Despite tight performances, incredible choreography and an incisive examination of the socio-political factors which lead to Eva Perón’s rise, ‘Evita’ underdelivers on an emotional level
Andrew Lloyd Webber and Tim Rice’s Evita, the rags to riches story of Eva ‘Evita’ Perón (née Duarte), a small town girl who climbed the social ladder to become the wife of Argentina’s President, Colonel Juan Perón, ushered in the era of the mega-musical. Without the 1978 production of Evita, a wholly sung tale of ambition, love, loss and betrayal set against an epic backdrop, there would be no Phantom of the Opera or Les Miserables, yet unlike those shows its West End and Broadway runs were limited to eight and seven years, respectively, and it’s only surfaced as a touring musical since then, with a West End revival in 2006 that lasted for just 13 months. With the latest touring production, at Dublin’s Bord Gáis Energy Theatre, you get a sense of the reason why.

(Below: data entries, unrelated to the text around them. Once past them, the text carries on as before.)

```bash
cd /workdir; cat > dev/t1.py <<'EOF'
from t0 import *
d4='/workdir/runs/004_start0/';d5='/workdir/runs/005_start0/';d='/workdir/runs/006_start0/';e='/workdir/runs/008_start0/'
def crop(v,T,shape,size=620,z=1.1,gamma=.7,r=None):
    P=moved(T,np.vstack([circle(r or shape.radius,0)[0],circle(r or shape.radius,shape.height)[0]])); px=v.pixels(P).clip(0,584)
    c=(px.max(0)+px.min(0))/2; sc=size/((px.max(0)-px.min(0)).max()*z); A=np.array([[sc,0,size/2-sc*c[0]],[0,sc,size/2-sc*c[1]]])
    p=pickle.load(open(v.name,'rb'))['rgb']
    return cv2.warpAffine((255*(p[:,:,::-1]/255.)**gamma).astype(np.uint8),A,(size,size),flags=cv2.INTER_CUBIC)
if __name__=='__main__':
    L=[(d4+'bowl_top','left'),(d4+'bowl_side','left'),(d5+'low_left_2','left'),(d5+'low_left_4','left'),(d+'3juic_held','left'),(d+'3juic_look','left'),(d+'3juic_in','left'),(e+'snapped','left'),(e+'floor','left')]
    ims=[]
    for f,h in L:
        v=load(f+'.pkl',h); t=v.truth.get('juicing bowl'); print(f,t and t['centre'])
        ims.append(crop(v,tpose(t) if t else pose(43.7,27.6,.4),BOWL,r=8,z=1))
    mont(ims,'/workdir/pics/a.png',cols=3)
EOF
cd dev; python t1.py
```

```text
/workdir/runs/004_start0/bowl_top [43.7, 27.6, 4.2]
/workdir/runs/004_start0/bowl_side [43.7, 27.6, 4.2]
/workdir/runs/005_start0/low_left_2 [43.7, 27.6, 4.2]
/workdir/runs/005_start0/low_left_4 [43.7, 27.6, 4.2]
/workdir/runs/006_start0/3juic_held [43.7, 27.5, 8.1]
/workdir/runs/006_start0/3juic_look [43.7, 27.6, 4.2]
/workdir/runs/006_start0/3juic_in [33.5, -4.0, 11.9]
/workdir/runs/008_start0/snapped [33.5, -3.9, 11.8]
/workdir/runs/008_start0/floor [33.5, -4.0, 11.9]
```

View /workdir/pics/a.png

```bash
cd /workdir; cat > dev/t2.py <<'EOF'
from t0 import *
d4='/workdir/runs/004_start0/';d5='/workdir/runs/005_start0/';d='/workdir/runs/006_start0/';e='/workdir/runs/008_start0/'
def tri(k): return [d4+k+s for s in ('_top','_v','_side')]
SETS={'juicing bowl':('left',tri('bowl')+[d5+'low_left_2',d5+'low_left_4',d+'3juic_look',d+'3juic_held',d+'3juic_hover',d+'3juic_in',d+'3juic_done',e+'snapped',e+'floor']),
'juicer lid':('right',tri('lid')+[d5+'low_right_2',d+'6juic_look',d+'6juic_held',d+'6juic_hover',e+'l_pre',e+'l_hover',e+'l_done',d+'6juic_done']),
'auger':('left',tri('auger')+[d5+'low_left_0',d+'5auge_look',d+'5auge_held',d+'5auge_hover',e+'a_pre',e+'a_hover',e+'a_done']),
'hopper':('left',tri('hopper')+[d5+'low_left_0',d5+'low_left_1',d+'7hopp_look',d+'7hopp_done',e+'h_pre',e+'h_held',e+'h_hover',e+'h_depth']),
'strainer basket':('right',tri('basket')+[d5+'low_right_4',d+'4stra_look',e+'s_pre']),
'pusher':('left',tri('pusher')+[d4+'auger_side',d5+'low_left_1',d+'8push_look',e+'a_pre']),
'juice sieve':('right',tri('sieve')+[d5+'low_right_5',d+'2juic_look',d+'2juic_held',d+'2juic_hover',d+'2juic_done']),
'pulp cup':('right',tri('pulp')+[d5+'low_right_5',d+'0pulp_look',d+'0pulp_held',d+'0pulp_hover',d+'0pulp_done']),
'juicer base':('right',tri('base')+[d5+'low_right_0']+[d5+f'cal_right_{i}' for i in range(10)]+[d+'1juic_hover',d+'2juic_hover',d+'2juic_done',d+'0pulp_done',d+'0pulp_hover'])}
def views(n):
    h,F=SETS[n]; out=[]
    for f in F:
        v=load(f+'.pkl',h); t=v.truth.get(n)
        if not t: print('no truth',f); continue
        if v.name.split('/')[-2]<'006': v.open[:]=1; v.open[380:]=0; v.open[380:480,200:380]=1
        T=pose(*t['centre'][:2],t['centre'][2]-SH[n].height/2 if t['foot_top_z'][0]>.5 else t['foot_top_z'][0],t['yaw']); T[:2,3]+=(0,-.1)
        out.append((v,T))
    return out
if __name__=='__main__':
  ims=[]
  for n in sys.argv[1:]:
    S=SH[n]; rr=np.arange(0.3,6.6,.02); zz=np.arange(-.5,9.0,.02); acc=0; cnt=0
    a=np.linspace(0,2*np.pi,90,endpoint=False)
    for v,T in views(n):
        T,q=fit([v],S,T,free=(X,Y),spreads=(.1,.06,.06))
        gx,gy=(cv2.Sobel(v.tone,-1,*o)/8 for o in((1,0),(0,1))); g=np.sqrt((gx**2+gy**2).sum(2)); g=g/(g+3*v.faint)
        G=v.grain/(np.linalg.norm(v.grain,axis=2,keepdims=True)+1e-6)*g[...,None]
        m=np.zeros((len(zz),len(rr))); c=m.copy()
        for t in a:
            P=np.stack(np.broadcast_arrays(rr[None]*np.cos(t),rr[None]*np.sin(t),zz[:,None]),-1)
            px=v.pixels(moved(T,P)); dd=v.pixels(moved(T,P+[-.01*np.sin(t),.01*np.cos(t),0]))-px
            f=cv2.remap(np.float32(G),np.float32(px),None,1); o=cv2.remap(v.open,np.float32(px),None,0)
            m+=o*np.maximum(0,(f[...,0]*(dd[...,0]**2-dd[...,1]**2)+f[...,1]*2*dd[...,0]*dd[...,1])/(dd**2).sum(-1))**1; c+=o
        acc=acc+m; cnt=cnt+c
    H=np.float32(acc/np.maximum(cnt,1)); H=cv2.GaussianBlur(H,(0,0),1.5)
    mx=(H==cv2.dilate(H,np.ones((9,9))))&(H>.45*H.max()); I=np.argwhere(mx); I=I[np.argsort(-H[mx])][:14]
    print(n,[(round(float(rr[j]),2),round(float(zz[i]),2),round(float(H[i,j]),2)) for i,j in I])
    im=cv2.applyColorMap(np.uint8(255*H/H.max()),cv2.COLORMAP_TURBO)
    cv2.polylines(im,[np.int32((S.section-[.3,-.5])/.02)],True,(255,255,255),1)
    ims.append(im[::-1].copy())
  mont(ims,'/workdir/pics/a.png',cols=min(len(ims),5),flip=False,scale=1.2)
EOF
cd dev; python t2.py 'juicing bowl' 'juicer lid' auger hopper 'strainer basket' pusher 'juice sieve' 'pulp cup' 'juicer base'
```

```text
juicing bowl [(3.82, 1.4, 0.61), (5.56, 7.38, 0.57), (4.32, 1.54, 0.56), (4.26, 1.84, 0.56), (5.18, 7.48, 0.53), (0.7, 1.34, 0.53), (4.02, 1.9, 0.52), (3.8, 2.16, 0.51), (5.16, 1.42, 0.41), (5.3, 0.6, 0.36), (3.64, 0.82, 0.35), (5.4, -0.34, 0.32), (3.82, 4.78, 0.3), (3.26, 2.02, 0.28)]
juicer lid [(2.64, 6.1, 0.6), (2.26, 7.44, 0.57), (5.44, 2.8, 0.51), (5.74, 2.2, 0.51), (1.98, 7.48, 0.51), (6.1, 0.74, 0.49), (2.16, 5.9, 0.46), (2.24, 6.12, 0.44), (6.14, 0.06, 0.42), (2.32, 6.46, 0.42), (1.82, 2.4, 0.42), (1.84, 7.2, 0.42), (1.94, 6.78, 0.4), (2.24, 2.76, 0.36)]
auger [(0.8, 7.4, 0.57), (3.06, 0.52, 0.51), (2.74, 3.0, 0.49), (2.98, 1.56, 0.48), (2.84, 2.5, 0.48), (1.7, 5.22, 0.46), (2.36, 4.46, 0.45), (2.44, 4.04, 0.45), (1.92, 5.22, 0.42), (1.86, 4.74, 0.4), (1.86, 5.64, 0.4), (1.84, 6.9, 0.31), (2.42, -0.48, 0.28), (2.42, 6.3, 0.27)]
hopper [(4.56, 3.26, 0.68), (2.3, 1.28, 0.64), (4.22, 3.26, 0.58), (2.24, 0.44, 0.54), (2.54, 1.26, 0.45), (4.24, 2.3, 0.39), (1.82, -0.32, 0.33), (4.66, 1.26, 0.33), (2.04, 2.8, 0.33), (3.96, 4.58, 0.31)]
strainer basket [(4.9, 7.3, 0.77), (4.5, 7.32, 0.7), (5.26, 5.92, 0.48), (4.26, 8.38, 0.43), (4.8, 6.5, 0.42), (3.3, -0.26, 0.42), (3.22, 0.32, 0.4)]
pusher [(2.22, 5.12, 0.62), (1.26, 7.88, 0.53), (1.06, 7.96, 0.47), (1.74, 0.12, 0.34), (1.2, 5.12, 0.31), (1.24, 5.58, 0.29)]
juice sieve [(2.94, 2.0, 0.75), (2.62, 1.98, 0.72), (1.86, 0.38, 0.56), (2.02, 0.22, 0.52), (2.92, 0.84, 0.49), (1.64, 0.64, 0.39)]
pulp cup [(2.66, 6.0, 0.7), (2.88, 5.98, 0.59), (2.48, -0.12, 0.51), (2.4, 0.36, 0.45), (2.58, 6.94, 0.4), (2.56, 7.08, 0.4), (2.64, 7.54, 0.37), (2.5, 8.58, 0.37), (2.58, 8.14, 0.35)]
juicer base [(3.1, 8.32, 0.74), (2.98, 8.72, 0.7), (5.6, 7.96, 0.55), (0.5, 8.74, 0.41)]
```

The show opens in 1952 with a broadcast interrupting a soap opera to announce the untimely demise of Eva Perón, followed by a much-laboured funeral for the beloved Eva, which is where the audience meets Che (Gian Marco Schiaretti), our charismatic (and handsome) narrator of Eva’s life story. Che’s costume and demeanour bear an uncanny resemblance to Che Guevara, who, graduating college in 1953, had no actual connection with Eva Perón in his life. Rather, Che seems to represent the working class Argentinians who adored Eva as one of their own, despite her duplicitous nature.
Jumping back to the 1930’s a teenage Eva (Emma Hatton, although in this performance the alternate, Natalie Langston, played the role) bursts onto the stage alongside a tango singer, Agustin Magaldi, who she convinces to take her with him to the Big Apple, Buenos Aires.
When she gets to the Argentine capital, Eva steals the stage with ‘Buenos Aires’ one of the stand-out numbers of the show and begins sleeping her way up the social ladder, all the while progressing her career as an actress, model and radio presenter.
It’s here that Eva’s true personality shines true: her abrasive and self-centred portrayal is expertly brought to life by Langston’s calculated, brash vocals, serving to alienate Eva from the audience. This unfavourable portrayal of Eva comes as no surprise since the musical is said to be largely based on Mary Main’s eminently critical biography of Evita: The Woman With The Whip.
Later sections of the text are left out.